Why Are Oceans Salty?
There are certain facts about the oceans of the world that everyone knows. Anyone who's been knocked over by a wave at the beach knows what the ocean tastes like: salt. This is true whether you swallow a mouthful of seawater off the coast of Queensland or the Jersey Shore. The ocean's salinity is one of the defining features separating it from freshwater bodies like lakes and rivers. But what is it exactly that makes the ocean saltier than a bucket of boardwalk fries?
To understand why oceans are salty, you need to know what salt is and where it comes from. Chemically speaking, a salt is a compound composed of two groups of oppositely charged ions. When an atom contains more protons than electrons, it becomes a positively charged ion. Atoms with more electrons than protons are negative ions, or anions. Atoms with opposite charges attract one another to form chemical compounds.
The chemical composition of table salt is sodium chloride, with sodium being the positive ion and chloride being the negative one. Sodium and chloride also make up most salt in the ocean, but they're not the only minerals contributing to the sea's salinity. "Salt in the ocean isn't just sodium and chloride—it's a mixture of a bunch of ions like magnesium and calcium as well, most of which start out as rocks on land," Dr. Morgan Raven, an organic geochemist and geobiologist and assistant professor of earth science at the University of California Santa Barbara, tells Mental Floss.
Most of the ocean's salt comes from rocks. The dissolved carbon dioxide in rainwater makes it slightly acidic, and when rain falls, it erodes rocks on land. Minerals from these rocks leach into rivers and streams, which then carry the salts into the ocean. About 85 percent of the ocean's ions are sodium and chloride, while magnesium and sulfate make up around 10 percent.
Not all salt that ends up in the ocean stays there. Salt is a life-sustaining substance, and a lot of the ocean's salt is consumed by animals. But thanks to a steady supply of runoff from the surface, salinity levels are able to remain fairly constant. The ocean can count on one more source for its salt content: hydrothermal fluids. Deep sea vents are heated by magma from beneath the Earth's crust, and they get hot enough to cause chemical reactions between seawater and minerals from the surrounding rocks. Underwater volcanoes are another example of hot rocks and water adding more salt to the sea.

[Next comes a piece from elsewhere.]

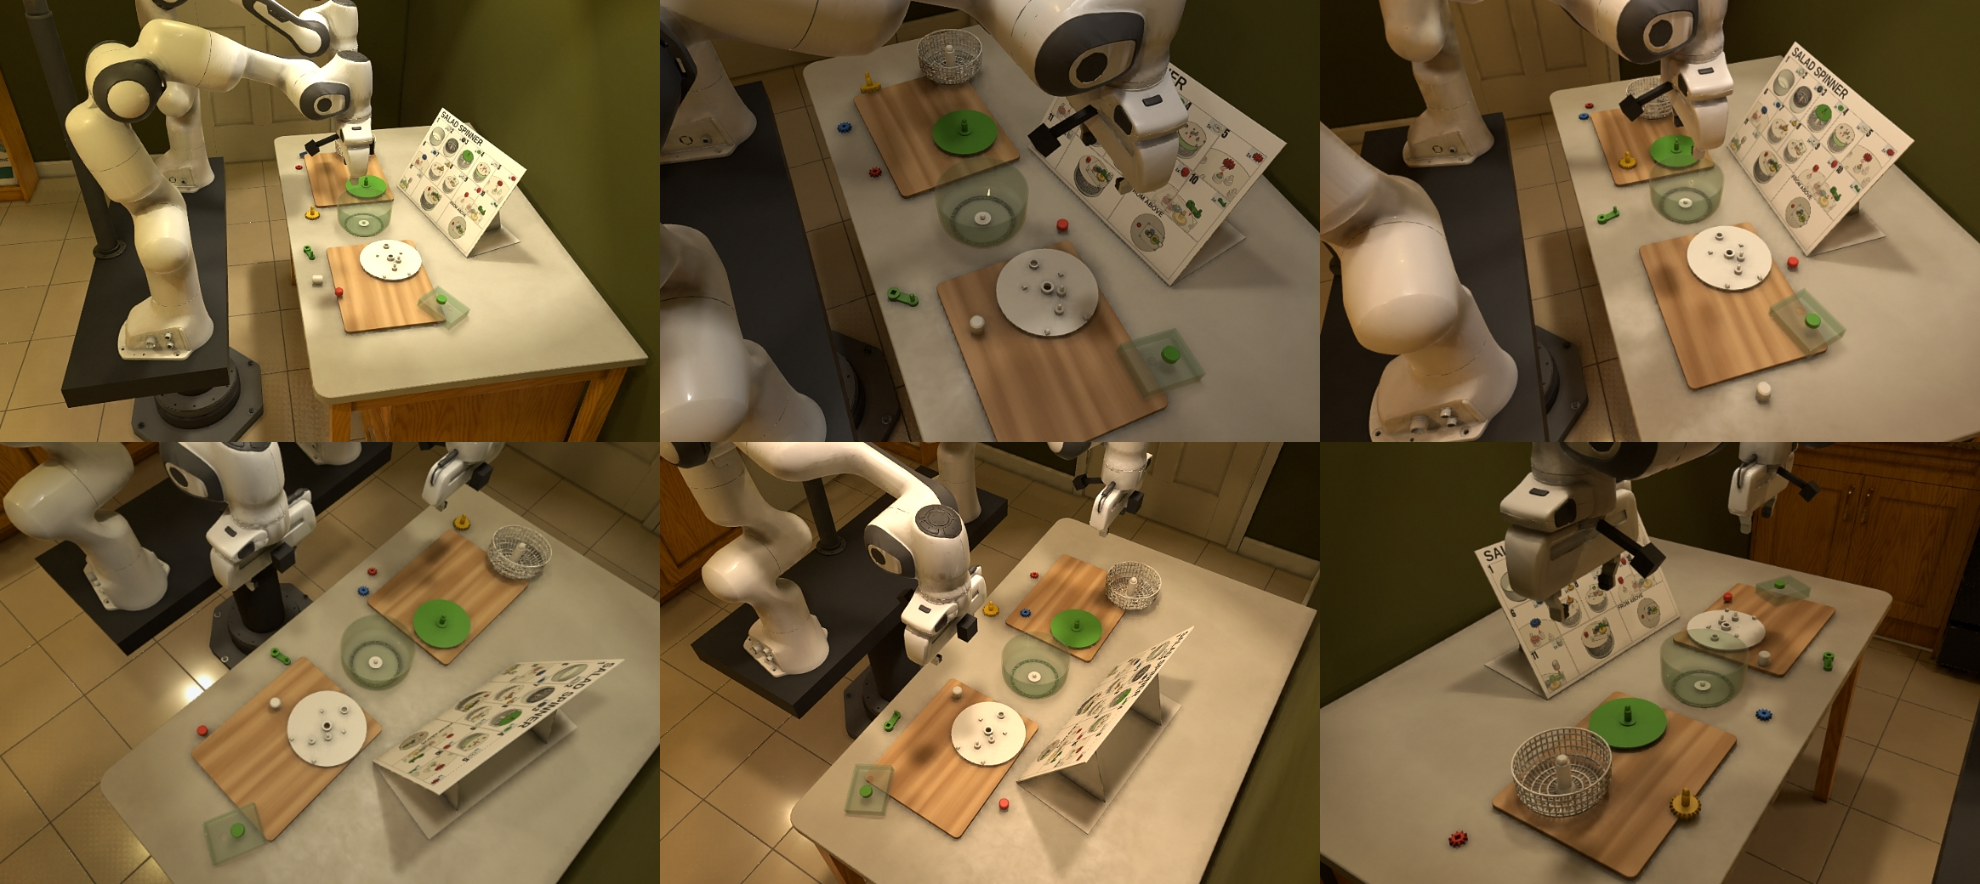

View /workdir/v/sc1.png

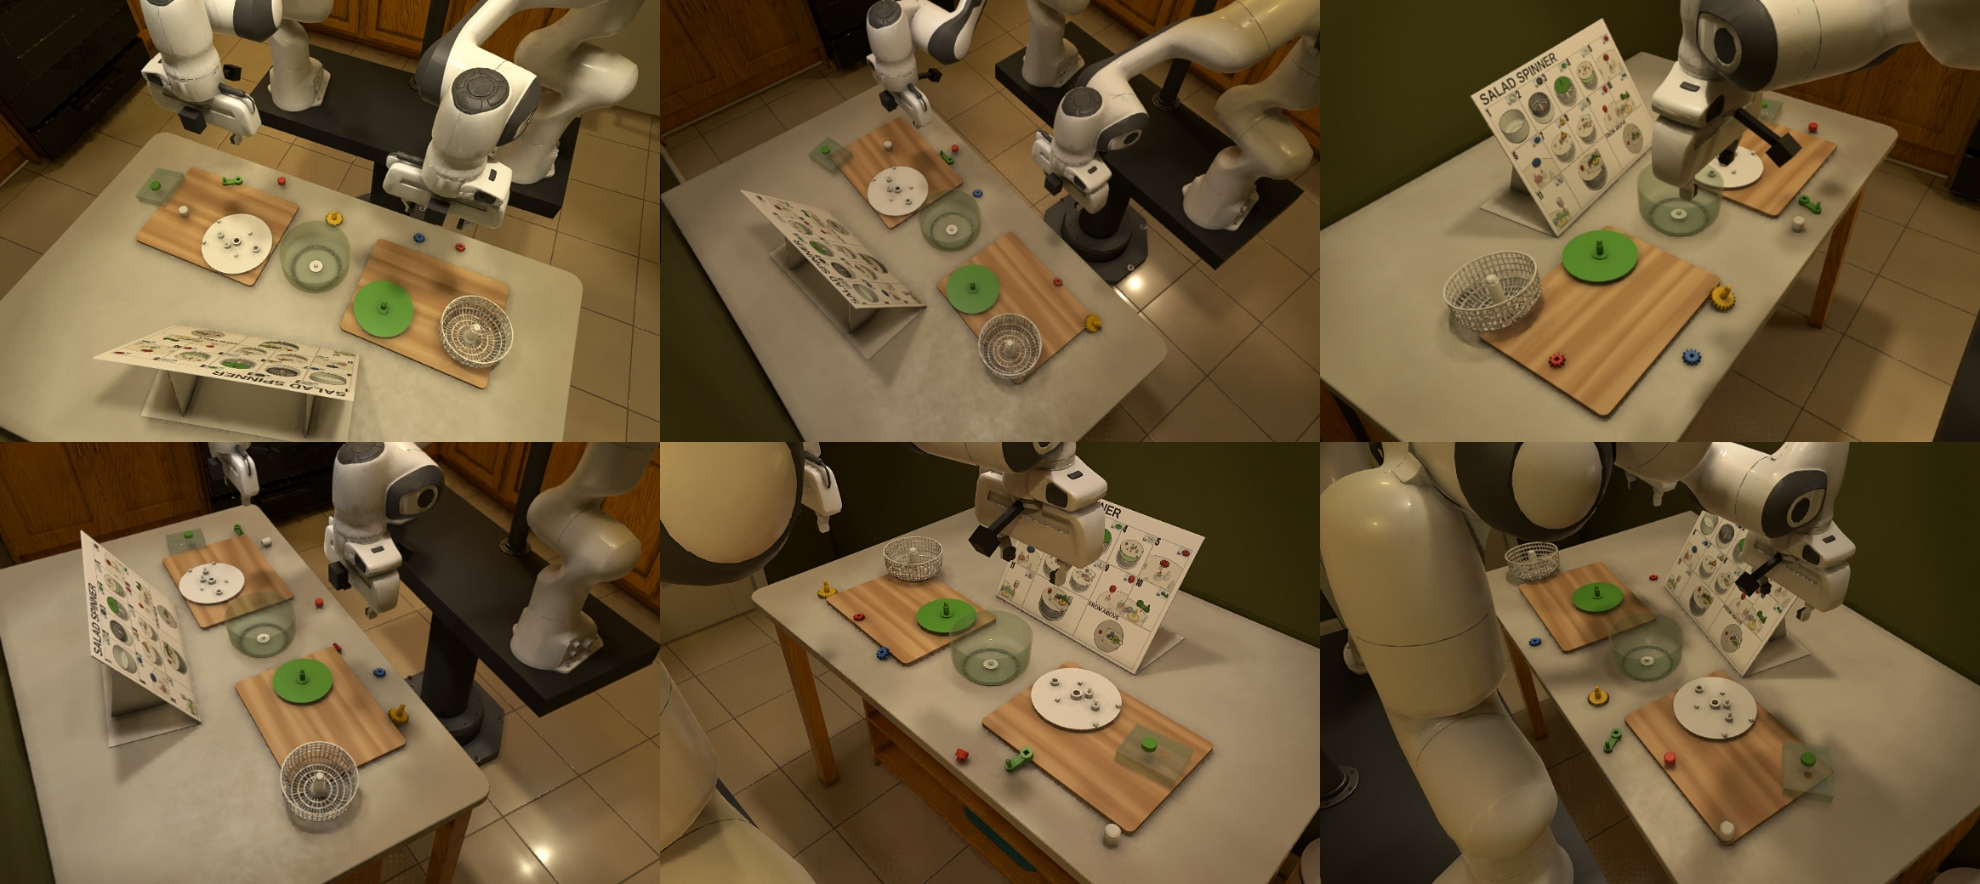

Every part of the ocean is salty, but just how salty varies depending on where in the world you are. "One of the reasons that oceanographers love to use salinity to study the ocean is that there are only a few ways that it can change, and they all happen at either the ocean surface or the sea floor," Raven says. "For example, surface water in the Mediterranean Sea is saltier than the equatorial Pacific because enhanced evaporation in a dry climate concentrates salt, while rain at the Equator dilutes salt."
Salinity isn't inherent to seawater. It's the result of a steady give-and-take of ions entering and leaving the ocean. This same process occurs in other bodies of water, but the ion intake isn't always high enough to make the water truly salty. That's why the rivers and streams that deliver salt to the ocean are still considered freshwater: Dilution from the rain tends to offset whatever ions they carry. The ocean, meanwhile, acts as the dumping ground for the world's salt, and no amount of dilution can change that.